On Dec. 21, President Joe Biden signed a spending bill to keep the federal government operating into 2025, leaving the planned 2.83% across-the-board Medicare physician payment cut untouched.
The cut, which is set to take effect Jan. 1, has been slammed by physicians since it was first announced.
"For the fifth consecutive year, Congress has adjourned and allowed Medicare cuts," American Medical Association President Bruce Scott, MD, said in a Dec. 21 news release. "What will be the result?
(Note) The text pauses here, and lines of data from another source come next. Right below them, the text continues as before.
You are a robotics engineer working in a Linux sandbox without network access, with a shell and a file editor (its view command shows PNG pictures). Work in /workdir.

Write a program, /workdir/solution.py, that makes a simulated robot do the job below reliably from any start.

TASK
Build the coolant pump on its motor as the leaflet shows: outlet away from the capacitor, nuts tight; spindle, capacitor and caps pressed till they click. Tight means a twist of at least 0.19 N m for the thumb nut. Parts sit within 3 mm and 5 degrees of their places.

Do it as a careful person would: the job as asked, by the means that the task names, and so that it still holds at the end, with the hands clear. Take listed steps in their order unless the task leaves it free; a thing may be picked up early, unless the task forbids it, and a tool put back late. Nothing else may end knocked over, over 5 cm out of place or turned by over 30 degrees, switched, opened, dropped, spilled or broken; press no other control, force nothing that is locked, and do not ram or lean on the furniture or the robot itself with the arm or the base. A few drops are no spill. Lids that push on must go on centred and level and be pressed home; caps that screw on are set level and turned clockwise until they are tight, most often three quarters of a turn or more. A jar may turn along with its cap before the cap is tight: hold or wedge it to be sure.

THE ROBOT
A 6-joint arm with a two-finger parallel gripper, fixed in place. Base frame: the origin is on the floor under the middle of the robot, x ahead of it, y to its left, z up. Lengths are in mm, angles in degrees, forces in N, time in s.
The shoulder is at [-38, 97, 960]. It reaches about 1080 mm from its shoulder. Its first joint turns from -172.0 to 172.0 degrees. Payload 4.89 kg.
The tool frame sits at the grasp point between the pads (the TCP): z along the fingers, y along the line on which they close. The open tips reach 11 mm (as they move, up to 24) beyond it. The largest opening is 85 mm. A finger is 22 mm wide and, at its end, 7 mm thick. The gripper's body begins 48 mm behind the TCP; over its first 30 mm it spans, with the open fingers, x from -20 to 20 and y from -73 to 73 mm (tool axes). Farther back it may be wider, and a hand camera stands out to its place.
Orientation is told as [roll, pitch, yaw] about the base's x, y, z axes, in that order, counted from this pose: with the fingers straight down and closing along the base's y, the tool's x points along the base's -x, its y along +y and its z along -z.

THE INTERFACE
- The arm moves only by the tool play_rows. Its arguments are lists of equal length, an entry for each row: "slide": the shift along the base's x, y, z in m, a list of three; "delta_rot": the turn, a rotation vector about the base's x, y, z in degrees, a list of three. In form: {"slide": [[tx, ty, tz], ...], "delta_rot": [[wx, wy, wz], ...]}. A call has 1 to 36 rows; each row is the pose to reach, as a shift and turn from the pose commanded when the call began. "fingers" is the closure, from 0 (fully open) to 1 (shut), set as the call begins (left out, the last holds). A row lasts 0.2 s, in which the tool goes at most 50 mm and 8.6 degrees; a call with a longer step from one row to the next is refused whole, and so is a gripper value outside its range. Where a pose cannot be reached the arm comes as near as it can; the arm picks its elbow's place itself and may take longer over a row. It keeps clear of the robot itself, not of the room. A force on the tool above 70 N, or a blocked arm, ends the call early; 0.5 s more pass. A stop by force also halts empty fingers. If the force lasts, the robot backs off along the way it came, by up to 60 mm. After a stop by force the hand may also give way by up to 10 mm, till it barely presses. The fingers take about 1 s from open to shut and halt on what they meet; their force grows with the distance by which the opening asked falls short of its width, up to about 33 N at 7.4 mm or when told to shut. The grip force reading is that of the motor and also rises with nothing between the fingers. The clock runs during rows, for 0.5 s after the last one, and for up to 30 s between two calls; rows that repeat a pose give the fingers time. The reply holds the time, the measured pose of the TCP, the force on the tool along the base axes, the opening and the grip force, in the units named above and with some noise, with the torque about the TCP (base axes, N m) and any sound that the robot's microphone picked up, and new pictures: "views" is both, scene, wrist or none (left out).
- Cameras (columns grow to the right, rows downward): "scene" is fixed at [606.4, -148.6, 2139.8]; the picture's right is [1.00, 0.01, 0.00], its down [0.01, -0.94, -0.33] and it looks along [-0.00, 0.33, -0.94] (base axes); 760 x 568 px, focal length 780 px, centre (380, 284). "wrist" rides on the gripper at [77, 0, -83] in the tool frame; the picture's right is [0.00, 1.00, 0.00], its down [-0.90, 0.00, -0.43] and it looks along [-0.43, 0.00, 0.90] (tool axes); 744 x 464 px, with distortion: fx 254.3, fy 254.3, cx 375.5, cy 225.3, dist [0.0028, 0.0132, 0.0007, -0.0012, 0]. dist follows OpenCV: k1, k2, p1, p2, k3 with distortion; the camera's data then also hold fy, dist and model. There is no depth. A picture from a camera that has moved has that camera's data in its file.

Patients struggling to access health care. Physicians closing or selling their private practices while others opt to leave the profession."
Physicians' Medicare pay rates have dropped 33% over 20 years, and Congress has not accounted for inflation adjustments, prior authorization reforms and rising care costs, according to the organization.
The group has warned that without reform to the Medicare payment system, physicians are going to face "an oncoming crisis" in medical care, Dr. Scott said.
The AMA has supported bipartisan legislation to stop cuts, including the Strengthening Medicare for Patients Providers Act, which would give physicians an annual Medicare payment update tied to the Medicare Economic Index.
The group also backs the bipartisan Provider Reimbursement Stability Act, which would reform the Medicare payment schedule budget-neutrality policies by requiring CMS to reconcile inaccurate utilization projections based on actual claims and prospectively revise the conversion factor accordingly.
The group has also developed a statutory proposal to replace Medicare's Merit-based Incentive Payment Systems model of payment adjustments with an approach tied to annual payment updates. The replacement would give CMS incentives to share data with physicians and improve the measures, the AMA said.